The USDA's Food Safety and Inspection Service reissued its annual Memorial Day grilling guidance this week — two-hour outdoor cooking limit, one hour above 90°F, the four-step "clean, separate, cook, chill" routine. [1] The reminder is calibrated for a holiday that does not exist in half the country this year. The Weather Prediction Center confirms Sunday a cold-and-wet rain corridor running from Southeast Texas through Upstate New York; the Mid-Atlantic is in the 50s and 60s; NWS Caribou expects rain into Memorial Day itself. [2][3] In Cape May and Boston this afternoon, the temperature-driven spoilage clock is not the operational risk. The grill is under a cover.
The split is the news. AccuWeather's Memorial Day forecast has the West dry and warm enough that FSIS's two-hour rule is the live constraint — Phoenix at 95°F, Denver and the Front Range in the 80s, Northern and Central California pleasant for the holiday. [2] In those backyards the guidance applies as written: hot food at 140°F until served, cold at 40°F or below, no raw-meat platter doubling as cooked-meat platter, an instant-read thermometer to 160°F for ground beef and 165°F for poultry. [1] The half of the country grilling is the half the rule is for. The half eating chili indoors does not need the timer.

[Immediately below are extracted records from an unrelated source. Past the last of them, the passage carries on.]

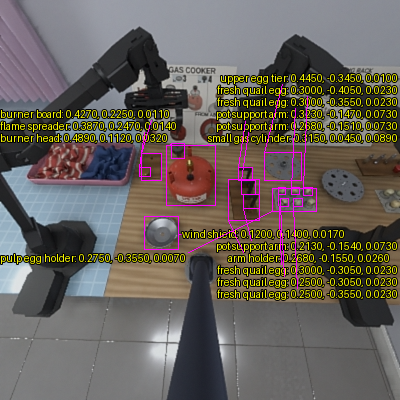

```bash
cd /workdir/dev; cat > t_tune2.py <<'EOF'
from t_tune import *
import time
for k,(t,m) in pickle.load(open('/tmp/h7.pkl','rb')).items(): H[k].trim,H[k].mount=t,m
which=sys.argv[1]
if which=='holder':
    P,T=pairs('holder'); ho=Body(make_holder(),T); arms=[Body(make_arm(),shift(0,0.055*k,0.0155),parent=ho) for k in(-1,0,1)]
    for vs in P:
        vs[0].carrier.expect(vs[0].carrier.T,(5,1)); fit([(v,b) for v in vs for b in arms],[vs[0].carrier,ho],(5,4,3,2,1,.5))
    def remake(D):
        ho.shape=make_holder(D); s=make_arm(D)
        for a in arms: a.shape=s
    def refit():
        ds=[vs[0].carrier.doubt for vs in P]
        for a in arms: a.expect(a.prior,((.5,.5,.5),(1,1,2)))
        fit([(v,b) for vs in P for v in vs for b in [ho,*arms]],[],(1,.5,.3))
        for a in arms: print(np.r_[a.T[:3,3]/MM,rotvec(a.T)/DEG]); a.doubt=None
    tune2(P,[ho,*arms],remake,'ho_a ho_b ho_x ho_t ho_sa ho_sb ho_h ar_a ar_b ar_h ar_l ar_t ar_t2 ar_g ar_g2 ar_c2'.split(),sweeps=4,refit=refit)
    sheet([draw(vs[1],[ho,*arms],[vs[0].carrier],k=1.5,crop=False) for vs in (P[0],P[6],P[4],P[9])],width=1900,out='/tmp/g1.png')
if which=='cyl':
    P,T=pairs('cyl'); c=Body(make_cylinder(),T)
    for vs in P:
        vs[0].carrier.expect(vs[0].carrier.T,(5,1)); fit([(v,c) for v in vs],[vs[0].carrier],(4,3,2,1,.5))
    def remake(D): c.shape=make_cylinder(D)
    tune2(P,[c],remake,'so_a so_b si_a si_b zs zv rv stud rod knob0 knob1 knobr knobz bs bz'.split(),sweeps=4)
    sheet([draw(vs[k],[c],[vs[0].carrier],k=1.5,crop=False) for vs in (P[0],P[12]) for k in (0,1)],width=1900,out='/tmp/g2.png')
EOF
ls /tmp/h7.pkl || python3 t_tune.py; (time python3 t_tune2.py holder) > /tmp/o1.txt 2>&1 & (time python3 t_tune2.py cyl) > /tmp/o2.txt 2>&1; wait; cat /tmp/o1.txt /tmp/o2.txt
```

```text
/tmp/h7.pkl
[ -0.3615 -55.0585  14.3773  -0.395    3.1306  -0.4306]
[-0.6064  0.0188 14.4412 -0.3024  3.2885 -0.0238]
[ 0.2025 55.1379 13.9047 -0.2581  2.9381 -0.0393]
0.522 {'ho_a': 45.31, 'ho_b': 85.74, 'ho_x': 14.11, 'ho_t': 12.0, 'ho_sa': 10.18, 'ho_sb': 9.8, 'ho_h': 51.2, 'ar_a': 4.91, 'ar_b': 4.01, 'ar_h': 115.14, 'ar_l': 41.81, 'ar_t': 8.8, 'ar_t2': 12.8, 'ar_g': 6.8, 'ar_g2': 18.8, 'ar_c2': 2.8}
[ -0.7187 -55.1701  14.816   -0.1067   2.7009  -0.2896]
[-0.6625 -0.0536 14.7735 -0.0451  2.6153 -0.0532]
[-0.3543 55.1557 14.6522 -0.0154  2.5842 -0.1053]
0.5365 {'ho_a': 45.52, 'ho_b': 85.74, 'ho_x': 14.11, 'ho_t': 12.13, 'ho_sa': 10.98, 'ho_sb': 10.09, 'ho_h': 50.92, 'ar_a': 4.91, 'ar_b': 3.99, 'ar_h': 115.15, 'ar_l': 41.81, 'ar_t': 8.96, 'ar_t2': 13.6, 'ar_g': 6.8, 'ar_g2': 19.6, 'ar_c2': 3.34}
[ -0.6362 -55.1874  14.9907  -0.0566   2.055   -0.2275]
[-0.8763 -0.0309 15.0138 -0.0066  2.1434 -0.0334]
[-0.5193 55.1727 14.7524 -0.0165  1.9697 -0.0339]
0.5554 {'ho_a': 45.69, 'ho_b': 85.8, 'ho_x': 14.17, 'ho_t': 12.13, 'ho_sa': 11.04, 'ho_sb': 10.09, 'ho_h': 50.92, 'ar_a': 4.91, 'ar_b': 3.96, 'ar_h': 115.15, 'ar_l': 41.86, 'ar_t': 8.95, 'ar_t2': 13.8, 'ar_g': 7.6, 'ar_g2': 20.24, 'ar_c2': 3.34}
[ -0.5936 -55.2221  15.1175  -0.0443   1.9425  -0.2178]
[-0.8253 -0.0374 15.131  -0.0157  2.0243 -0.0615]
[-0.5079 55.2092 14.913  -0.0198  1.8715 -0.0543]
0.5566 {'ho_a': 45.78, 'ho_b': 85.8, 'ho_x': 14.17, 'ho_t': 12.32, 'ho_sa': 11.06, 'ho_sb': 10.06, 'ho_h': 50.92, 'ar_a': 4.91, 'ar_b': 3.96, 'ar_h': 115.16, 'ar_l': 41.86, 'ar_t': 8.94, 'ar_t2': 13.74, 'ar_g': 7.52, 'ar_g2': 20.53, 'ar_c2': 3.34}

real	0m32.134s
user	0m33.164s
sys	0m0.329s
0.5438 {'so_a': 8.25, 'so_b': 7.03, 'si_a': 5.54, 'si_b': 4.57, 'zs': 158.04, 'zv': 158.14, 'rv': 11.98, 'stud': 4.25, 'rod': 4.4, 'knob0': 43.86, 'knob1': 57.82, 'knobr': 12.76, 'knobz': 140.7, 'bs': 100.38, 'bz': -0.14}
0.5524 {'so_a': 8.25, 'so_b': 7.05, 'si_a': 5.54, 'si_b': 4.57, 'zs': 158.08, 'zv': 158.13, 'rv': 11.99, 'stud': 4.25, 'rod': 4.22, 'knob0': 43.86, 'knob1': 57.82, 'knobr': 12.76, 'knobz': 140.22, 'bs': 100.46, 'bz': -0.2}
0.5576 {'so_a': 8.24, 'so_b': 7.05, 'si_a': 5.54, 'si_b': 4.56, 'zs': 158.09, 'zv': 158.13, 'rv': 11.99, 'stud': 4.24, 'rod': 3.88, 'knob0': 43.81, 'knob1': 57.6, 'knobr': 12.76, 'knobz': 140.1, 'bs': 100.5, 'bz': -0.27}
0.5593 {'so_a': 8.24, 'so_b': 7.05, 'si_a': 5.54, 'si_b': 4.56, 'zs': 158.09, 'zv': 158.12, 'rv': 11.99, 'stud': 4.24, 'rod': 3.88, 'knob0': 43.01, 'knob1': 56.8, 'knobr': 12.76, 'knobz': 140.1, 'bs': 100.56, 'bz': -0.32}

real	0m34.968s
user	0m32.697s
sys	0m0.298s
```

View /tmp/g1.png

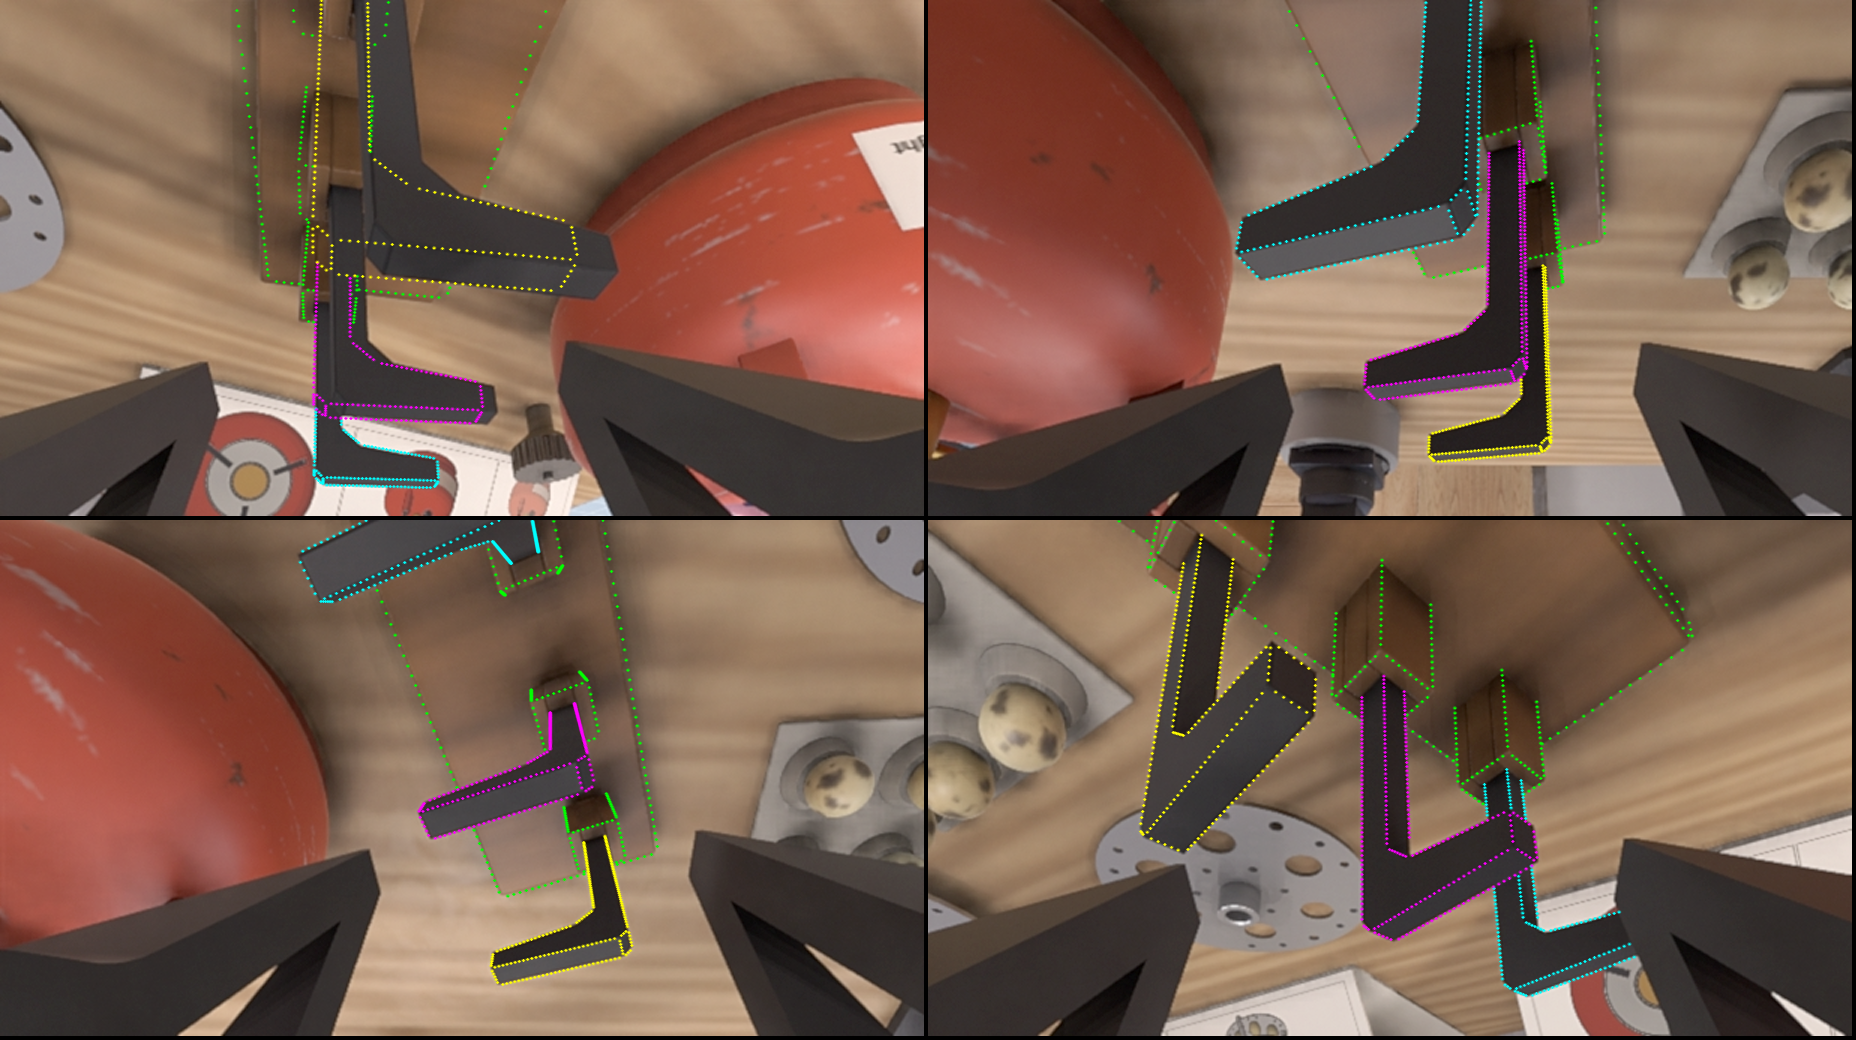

The annual service article writes itself as one rule for the whole country. The Sunday forecast says it is two — one for the West where FSIS guidance is operational, one for the East where the day's actual health risk is hypothermia for the family that drove to the shore for the long weekend and walked into 58°F and steady rain. The plain-English version: read the food-safety page only if you can see the sun.